RESULTS
Analysis of the demographic characteristics of the subjects in the two SMV trials indicated no significant differences in sex, age, and secretor status between subjects challenged with SMV Inoculum 1 and Inoculum 2 (Table 2).
We compared infection and illness rates between the subjects who received SMV Inoculum 1 (n=15) to those who received SMV Inoculum 2 (n=33). Overall, SMV infection occurred in 9 of 15 (60%) subjects challenged with Inoculum 1 and in 25 of 33 (75.7%) subjects challenged with Inoculum 2. Illness occurred in 7 of 15 (46.7%) subjects challenged with Inoculum 1 and in 9 of 33 (27.3%) subjects challenged with Inoculum 2. There were no statistically significant differences between the infection (60.0% vs. 75.7%) and illness (46.7% vs. 27.3%) rates in the two trials (Table 3).

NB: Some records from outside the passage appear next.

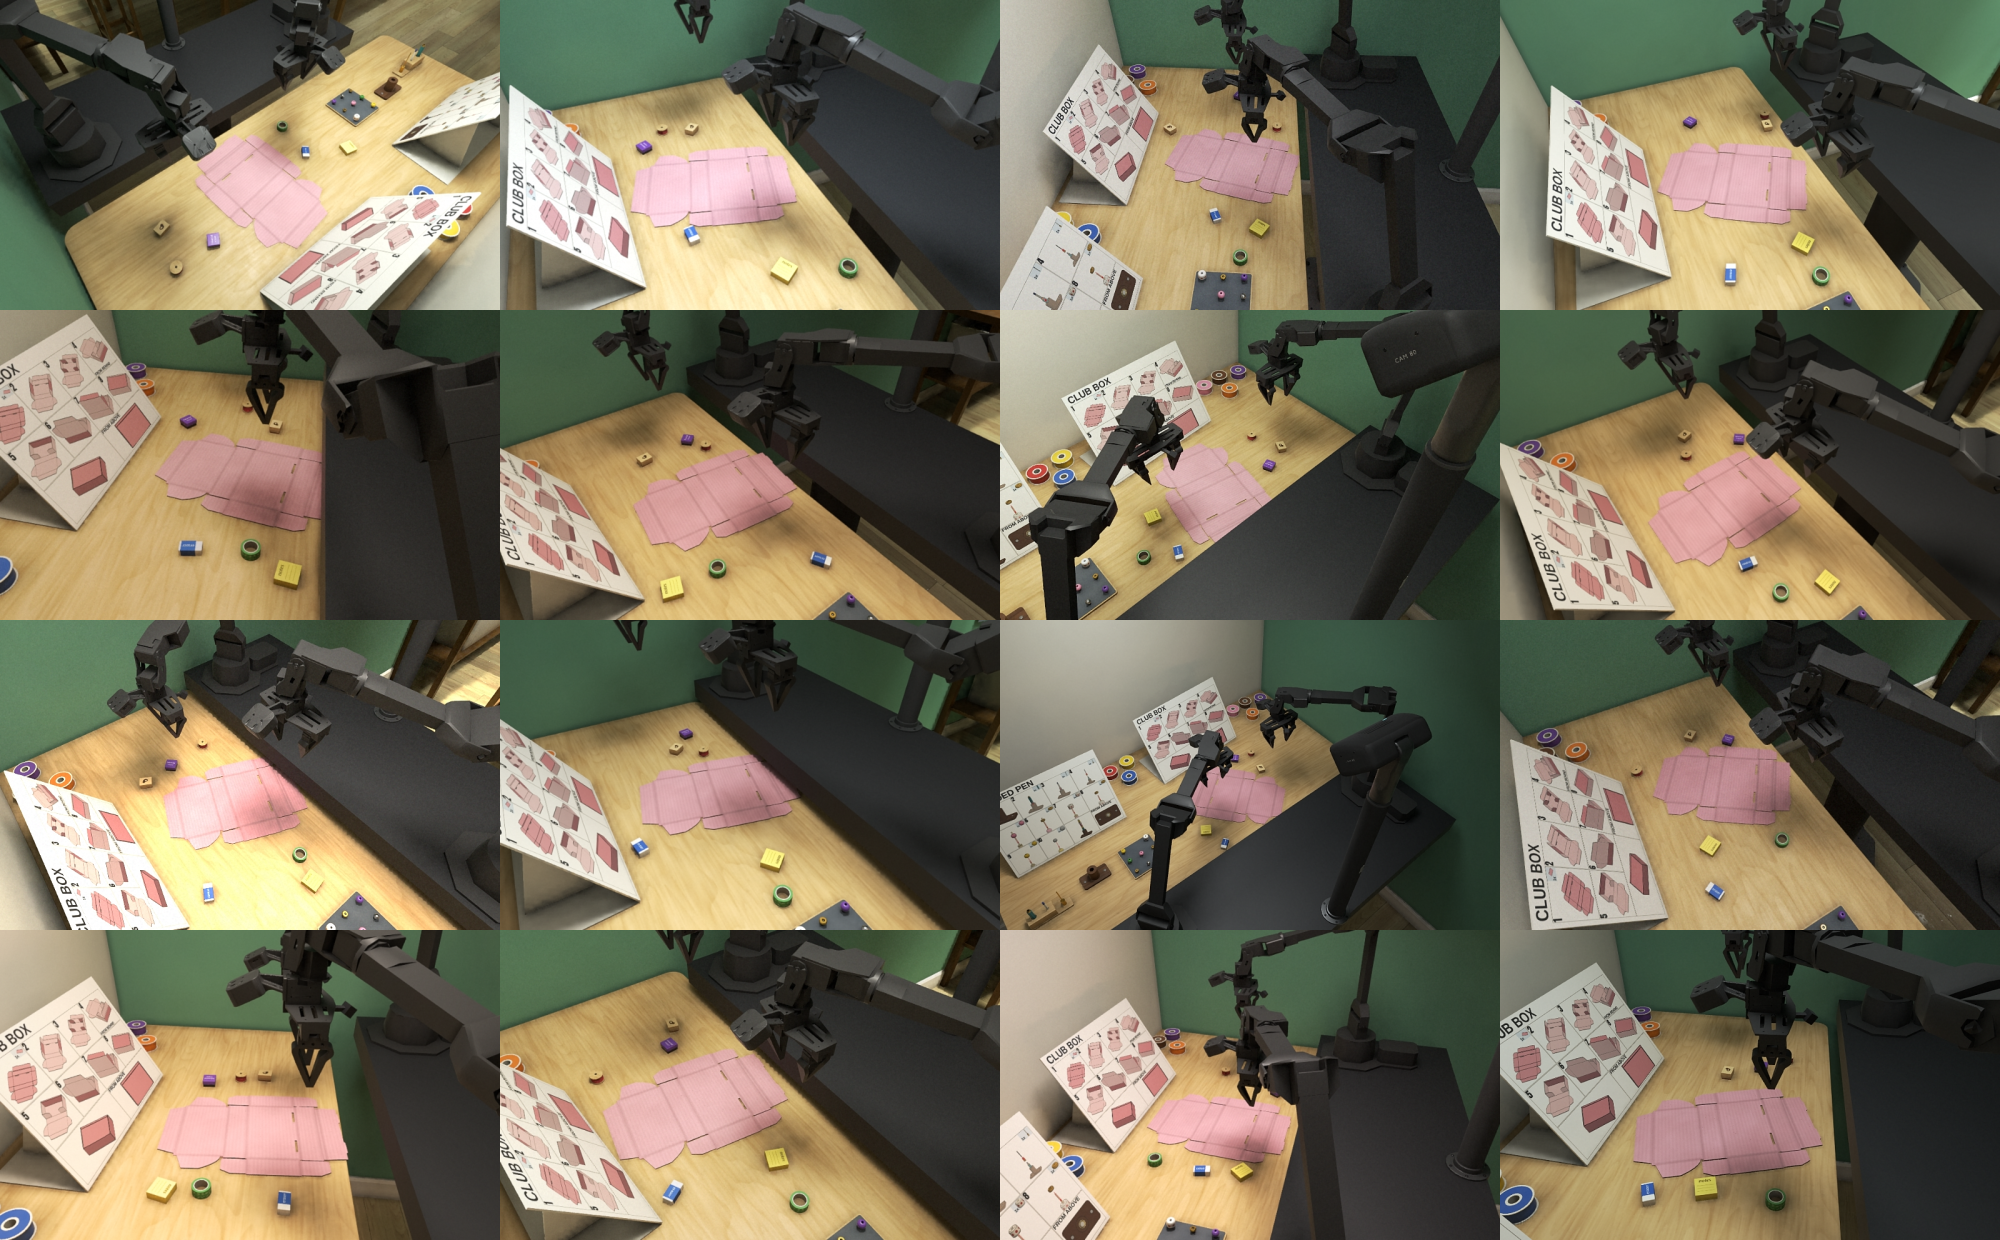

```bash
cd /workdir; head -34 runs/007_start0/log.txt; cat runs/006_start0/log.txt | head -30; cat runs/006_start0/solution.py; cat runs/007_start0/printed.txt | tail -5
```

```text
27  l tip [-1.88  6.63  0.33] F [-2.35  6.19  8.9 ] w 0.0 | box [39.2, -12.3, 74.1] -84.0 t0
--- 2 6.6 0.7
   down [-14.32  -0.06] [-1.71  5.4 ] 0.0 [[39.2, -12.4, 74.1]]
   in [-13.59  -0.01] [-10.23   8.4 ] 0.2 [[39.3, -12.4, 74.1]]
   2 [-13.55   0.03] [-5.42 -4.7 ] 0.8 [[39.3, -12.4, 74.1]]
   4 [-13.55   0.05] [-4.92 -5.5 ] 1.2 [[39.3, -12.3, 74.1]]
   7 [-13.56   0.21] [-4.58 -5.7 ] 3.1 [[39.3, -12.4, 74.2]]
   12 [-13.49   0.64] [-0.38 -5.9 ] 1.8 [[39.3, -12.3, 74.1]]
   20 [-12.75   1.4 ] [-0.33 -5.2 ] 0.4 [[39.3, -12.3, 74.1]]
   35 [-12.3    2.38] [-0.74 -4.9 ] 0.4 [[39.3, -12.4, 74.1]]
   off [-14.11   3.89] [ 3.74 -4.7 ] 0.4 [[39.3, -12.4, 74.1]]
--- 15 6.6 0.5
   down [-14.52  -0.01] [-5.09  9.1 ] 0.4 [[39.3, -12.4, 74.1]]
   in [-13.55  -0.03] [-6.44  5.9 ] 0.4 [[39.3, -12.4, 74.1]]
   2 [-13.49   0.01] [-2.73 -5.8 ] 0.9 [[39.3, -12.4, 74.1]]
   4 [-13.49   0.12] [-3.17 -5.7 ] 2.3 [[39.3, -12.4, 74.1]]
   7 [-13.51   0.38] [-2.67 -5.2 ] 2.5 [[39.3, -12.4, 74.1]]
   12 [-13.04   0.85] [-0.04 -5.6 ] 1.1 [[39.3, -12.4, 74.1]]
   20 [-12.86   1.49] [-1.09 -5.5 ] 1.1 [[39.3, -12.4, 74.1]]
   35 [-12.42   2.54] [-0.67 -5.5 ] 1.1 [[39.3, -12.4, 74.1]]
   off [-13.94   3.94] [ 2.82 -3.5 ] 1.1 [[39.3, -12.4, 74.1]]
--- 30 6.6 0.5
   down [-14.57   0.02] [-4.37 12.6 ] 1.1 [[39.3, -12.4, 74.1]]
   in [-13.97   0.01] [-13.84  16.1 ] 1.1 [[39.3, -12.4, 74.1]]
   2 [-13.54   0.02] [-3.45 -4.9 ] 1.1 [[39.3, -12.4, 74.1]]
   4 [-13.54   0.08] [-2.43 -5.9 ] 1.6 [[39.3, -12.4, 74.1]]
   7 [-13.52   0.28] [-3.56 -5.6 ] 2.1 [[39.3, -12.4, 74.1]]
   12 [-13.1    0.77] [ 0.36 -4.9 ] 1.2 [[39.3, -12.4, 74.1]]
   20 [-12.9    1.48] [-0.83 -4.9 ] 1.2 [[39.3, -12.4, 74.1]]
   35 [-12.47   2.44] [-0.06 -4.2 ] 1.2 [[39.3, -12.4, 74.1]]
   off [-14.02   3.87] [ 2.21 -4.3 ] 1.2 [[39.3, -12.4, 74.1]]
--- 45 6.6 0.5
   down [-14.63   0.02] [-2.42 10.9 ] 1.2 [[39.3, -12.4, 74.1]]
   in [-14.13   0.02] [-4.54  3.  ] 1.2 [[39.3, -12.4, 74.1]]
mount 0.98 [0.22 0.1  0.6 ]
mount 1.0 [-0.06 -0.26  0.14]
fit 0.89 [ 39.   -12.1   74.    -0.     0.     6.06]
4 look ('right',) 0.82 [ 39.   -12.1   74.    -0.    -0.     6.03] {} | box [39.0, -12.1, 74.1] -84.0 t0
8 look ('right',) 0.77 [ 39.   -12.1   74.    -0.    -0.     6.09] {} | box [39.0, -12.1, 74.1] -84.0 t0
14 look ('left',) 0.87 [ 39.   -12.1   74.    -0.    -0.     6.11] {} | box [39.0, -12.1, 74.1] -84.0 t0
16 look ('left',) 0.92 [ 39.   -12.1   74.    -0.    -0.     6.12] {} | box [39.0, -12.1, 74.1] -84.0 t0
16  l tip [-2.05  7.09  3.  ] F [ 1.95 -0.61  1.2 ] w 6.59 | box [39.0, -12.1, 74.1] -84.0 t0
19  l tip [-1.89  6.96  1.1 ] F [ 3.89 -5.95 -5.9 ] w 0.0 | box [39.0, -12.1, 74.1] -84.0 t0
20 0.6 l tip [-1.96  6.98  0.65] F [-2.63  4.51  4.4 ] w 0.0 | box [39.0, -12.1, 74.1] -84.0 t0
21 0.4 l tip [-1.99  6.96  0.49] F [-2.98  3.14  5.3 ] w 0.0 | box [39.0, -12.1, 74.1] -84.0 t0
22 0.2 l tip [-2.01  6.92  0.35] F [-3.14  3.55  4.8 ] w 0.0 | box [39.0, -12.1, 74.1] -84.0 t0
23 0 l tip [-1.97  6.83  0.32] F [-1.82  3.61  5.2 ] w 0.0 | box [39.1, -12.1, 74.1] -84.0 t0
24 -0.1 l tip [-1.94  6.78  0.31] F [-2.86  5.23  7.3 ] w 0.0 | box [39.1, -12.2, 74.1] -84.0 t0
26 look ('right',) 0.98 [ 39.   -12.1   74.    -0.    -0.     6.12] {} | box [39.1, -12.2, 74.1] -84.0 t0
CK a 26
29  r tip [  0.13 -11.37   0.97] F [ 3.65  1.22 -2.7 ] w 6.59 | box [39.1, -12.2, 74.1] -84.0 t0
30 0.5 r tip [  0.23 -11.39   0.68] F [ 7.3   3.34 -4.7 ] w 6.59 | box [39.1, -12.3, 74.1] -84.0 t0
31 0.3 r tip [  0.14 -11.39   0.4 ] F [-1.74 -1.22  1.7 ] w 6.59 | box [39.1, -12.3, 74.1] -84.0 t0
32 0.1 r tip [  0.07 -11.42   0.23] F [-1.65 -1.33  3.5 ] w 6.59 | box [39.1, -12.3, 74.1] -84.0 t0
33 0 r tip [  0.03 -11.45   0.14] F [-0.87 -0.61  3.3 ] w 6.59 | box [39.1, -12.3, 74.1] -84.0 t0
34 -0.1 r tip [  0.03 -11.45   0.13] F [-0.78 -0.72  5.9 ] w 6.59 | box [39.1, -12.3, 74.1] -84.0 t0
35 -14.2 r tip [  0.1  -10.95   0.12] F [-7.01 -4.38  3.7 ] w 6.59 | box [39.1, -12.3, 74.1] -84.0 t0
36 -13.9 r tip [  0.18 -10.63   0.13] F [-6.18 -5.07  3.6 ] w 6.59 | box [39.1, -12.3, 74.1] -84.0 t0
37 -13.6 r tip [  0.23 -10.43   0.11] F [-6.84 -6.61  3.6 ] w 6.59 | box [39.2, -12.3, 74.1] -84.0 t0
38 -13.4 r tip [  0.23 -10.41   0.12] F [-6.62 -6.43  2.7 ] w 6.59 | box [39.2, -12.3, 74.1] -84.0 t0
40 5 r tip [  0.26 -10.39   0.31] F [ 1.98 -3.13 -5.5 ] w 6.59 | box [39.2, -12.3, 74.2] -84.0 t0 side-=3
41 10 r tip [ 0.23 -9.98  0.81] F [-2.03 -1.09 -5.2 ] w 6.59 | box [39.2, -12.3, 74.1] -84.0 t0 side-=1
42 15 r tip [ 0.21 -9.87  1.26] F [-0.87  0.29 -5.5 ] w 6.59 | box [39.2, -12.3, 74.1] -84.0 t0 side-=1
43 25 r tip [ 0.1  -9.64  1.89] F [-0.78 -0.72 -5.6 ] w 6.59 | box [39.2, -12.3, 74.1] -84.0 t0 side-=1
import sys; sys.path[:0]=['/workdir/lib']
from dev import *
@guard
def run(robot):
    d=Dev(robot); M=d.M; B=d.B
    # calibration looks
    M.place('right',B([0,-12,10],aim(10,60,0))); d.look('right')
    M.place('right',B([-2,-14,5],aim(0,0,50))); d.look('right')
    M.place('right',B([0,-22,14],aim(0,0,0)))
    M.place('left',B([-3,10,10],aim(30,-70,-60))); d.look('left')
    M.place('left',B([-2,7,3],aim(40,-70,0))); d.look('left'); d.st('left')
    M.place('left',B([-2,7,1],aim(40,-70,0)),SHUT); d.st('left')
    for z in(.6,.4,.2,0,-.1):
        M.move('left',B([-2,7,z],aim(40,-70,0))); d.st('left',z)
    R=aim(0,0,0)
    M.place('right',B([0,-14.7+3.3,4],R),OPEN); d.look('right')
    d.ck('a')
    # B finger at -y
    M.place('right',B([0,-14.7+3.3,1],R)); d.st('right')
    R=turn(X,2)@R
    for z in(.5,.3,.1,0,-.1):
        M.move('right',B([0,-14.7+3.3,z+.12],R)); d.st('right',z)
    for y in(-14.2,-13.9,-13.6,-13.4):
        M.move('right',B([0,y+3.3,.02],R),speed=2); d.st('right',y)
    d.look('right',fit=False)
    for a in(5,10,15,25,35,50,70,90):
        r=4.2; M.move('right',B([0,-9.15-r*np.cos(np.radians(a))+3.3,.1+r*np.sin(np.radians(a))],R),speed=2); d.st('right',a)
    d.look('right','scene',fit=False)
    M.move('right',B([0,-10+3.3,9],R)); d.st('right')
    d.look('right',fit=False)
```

In addition to examining the infection and illness rates following SMV challenge, we explored possible differences in severity of illness in the 16 infected subjects who met our definition of illness (Table 4). Subjects infected with SMV Inoculum 1 had a mean severity score of 6.00 (95% CI: 4.97, 7.03], whereas the mean severity score for subjects infected with SMV inoculum 2 was significantly lower 2.94 (95% CI: 1.74, 4.14, P = 0.003) (Table 4, Figure 1). Furthermore, our analysis indicates that Inoculum 1 was associated with more severe acute gastroenteritis even at doses more than 100-fold lower than the doses used for the Inoculum 2 challenge. In addition, we found secretor-positive subjects had significantly higher mean modified Vesikari severity scores compared to secretor-negative subjects (P < 0.001) at the dose of 1.2×107 genome copies (Figure 1). When we combined all data from both inocula and different challenge doses, we did not find a significant association between log10 inoculum dose and modified Vesikari scores for either inoculum (Inoculum 1 and 2, P = 0.951 and P = 0.905, respectively).
The RT-PCR results (Table 5) indicated that the NV positive rate was not significantly different in subjects infected with Inoculum 1 vs. inoculum 2 in stool samples collected during the first three days post challenge, but subjects infected with Inoculum 1 had significantly more (P < 0.001) PCR-positive stools during days 4-6 post challenge (46.6%) compared to none of the subjects infected with Inoculum 2 having PCR-positive stool samples during that period of time. When shedding duration was compared between these two groups, SMV RNA was detected in three stool samples (9.1%) from days 15-45 post-challenge from subjects challenged with Inoculum 2, but no subject challenged with Inoculum 1 shed virus at 15 and 45 days post-challenge.
Finally, we compared anti-SMV serum IgG conversion (>4-fold vs. pre-challenge) in subjects challenged with Inoculum 1 and Inoculum 2 (Table 5). During days 1 - 3 post challenge, none of subjects in both groups showed anti-SMV serum IgG conversion. During days 4 - 6 post-challenge, eight subjects (57.1%) infected with Inoculum 1 showed anti-SMV serum IgG conversion compared to none of the subjects infected with Inoculum 2 (P < 0.001) during that period. Most serum IgG conversion occurred between 15 and 30 days post challenge, but there was no significant difference between the two trials in the overall proportion of subjects with seroconversion.